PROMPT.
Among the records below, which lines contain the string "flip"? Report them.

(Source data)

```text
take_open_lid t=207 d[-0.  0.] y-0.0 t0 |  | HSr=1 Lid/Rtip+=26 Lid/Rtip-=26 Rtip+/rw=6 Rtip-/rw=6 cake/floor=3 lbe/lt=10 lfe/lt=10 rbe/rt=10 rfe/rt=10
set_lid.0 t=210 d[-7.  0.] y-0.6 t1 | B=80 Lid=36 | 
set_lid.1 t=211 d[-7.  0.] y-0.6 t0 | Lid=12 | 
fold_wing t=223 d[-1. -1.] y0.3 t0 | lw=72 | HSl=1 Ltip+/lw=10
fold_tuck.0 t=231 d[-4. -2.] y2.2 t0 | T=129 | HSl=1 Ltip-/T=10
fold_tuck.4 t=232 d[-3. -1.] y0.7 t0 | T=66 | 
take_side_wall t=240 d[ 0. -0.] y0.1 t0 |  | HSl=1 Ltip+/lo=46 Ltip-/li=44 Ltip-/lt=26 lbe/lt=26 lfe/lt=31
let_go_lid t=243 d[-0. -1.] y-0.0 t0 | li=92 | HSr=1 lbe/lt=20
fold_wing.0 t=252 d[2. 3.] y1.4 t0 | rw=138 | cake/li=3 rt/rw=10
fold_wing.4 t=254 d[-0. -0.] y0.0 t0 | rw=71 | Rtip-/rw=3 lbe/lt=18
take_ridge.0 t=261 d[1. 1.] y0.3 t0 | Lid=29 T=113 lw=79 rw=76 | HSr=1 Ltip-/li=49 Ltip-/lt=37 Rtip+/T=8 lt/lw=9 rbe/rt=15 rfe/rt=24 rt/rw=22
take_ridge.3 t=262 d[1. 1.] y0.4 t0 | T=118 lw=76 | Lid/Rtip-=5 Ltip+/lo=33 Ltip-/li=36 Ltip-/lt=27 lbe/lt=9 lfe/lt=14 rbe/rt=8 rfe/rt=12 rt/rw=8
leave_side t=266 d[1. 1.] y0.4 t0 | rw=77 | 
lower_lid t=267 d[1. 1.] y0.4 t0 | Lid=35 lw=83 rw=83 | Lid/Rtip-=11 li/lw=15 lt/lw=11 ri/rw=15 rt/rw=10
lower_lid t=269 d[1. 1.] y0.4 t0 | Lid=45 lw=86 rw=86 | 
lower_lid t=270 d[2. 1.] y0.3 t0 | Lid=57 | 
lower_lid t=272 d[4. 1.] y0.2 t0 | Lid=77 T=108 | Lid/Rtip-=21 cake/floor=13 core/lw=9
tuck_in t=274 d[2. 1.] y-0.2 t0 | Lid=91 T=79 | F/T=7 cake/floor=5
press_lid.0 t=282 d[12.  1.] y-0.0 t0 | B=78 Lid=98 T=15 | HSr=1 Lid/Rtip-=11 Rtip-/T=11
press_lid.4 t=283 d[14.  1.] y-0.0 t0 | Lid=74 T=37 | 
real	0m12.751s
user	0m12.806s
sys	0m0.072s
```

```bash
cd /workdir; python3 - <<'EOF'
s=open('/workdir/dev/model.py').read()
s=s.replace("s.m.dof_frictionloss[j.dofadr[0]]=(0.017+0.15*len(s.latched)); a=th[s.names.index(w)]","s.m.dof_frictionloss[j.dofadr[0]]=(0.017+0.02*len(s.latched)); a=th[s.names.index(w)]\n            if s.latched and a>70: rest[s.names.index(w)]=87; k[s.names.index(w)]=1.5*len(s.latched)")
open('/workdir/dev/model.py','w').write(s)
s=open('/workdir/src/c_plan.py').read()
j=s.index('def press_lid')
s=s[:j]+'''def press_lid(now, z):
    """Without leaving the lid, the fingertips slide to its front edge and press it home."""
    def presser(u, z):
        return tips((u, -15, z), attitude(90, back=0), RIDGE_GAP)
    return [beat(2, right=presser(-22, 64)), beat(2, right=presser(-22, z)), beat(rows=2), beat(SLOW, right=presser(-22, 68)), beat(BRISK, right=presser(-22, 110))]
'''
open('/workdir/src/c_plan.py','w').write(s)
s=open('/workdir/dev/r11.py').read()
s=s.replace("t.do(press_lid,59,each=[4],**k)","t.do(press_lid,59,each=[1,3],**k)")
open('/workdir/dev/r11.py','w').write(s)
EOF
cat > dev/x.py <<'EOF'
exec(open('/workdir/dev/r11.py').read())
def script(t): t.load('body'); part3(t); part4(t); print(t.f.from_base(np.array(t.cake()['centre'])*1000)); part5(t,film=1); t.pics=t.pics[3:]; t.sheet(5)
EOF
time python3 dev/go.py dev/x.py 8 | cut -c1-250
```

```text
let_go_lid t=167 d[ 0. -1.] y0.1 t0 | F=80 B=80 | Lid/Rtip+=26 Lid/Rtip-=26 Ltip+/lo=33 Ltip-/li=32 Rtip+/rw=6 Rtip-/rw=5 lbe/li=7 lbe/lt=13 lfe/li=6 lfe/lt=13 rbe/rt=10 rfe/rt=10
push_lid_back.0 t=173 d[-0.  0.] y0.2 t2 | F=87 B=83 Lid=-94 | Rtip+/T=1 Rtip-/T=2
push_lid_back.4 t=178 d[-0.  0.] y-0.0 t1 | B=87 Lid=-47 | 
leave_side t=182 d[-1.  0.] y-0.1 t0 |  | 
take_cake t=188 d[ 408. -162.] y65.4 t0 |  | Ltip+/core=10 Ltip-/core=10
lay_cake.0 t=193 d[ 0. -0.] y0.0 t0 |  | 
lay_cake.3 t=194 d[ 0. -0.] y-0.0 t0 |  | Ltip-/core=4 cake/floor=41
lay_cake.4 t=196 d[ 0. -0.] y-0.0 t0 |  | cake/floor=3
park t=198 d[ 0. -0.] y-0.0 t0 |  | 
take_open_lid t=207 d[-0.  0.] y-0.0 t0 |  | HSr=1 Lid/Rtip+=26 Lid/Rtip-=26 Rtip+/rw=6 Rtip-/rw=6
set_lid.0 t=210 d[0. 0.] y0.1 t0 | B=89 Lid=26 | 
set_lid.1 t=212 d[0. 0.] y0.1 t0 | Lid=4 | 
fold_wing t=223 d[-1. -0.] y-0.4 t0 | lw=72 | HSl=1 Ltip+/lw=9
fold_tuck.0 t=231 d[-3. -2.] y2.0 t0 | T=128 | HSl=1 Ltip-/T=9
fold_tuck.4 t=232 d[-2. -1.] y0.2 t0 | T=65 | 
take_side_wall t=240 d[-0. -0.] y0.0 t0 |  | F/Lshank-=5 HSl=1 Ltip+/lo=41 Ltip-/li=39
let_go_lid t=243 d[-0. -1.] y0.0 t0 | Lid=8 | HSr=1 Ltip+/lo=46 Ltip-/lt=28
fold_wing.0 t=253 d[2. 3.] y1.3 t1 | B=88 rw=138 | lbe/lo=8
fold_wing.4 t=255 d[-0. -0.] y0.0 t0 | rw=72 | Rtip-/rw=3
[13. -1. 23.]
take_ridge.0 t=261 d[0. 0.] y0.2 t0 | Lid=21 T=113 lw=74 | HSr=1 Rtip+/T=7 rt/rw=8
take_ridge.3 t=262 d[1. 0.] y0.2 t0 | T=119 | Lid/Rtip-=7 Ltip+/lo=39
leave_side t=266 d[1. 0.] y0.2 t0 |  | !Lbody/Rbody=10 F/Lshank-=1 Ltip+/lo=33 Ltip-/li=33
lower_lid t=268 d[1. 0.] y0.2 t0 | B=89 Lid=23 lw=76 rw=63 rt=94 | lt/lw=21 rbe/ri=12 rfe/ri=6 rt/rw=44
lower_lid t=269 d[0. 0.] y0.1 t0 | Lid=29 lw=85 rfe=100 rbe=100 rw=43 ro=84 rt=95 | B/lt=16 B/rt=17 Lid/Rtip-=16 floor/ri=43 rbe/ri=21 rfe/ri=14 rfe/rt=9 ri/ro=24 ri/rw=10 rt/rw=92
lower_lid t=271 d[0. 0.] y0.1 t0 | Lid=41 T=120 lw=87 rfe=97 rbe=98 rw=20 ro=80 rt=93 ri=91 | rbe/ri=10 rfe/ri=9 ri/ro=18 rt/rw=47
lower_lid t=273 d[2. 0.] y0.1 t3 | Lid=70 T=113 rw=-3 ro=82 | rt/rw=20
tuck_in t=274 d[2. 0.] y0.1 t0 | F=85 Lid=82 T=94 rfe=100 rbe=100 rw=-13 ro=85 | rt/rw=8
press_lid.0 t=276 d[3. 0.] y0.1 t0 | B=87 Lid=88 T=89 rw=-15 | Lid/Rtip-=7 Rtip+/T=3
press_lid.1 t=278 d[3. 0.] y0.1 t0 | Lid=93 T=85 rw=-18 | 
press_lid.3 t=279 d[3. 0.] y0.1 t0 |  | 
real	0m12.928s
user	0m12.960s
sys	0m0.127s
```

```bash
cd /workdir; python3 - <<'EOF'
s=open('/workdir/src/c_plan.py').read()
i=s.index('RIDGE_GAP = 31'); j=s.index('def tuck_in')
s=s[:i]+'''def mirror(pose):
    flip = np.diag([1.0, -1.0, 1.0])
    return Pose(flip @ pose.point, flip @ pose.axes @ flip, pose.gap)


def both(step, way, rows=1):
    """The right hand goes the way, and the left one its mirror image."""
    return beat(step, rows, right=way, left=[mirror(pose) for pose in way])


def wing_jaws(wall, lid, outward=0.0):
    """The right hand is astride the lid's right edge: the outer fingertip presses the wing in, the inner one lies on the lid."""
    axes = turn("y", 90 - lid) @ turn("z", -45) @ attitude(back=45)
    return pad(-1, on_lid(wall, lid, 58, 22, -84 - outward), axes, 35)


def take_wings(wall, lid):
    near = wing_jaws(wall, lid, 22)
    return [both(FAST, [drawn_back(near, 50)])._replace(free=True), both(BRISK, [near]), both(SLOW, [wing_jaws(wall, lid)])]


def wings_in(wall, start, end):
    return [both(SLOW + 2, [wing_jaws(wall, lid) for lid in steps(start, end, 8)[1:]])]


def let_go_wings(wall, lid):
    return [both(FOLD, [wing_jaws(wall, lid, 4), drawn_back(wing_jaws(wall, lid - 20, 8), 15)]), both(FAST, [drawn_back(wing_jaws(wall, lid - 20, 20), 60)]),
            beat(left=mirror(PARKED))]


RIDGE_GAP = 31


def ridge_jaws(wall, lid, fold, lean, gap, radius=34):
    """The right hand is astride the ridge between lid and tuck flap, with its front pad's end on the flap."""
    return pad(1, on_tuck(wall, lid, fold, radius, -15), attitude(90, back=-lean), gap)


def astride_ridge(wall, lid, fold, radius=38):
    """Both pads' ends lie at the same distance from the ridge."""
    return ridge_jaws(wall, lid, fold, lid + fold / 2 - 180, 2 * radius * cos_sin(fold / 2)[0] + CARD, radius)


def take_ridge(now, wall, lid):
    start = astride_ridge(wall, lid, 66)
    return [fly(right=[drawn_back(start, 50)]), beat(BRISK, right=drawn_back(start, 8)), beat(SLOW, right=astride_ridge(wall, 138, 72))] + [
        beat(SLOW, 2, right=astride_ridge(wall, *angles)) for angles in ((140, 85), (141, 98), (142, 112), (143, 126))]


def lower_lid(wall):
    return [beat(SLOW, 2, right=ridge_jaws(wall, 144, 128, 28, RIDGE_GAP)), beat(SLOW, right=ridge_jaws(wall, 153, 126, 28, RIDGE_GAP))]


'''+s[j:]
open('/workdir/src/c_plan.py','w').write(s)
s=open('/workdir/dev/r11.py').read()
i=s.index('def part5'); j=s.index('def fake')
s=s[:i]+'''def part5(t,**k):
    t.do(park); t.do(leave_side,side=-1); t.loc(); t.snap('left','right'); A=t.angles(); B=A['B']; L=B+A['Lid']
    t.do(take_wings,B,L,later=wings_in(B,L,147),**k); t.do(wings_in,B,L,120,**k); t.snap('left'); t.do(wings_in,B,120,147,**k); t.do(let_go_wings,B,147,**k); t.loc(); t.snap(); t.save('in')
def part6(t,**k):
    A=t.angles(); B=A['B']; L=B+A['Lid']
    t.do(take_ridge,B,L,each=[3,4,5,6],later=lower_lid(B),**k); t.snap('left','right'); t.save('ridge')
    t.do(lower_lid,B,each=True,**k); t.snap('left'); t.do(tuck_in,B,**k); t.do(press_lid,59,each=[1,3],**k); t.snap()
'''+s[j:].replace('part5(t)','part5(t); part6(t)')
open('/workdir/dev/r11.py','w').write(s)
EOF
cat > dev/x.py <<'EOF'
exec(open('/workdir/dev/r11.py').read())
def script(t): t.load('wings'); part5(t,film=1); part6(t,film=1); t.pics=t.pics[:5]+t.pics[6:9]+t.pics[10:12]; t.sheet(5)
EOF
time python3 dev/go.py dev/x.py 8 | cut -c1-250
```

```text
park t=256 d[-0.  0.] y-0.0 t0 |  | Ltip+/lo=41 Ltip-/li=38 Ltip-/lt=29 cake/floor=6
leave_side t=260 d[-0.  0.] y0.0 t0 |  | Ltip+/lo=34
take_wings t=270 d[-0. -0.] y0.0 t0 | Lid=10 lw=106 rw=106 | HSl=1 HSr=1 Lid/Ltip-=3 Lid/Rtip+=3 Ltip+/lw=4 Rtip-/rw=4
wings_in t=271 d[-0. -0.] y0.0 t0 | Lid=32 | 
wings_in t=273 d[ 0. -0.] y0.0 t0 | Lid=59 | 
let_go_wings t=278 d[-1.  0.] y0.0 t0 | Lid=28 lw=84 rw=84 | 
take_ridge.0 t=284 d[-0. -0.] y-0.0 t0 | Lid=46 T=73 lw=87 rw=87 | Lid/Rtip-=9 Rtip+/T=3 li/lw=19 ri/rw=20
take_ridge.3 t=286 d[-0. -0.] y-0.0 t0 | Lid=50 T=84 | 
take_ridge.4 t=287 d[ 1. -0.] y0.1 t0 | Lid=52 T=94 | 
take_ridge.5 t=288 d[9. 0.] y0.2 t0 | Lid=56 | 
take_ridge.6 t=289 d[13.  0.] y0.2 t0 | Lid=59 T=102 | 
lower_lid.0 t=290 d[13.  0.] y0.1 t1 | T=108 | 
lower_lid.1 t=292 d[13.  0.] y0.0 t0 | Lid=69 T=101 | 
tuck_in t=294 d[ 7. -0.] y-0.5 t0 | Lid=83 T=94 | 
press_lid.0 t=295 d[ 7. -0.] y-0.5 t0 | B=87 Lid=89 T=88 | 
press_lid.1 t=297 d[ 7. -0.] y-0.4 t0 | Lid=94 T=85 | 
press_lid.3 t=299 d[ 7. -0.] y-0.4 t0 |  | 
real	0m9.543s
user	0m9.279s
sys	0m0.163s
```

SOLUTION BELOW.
    flip = np.diag([1.0, -1.0, 1.0])
    return Pose(flip @ pose.point, flip @ pose.axes @ flip, pose.gap)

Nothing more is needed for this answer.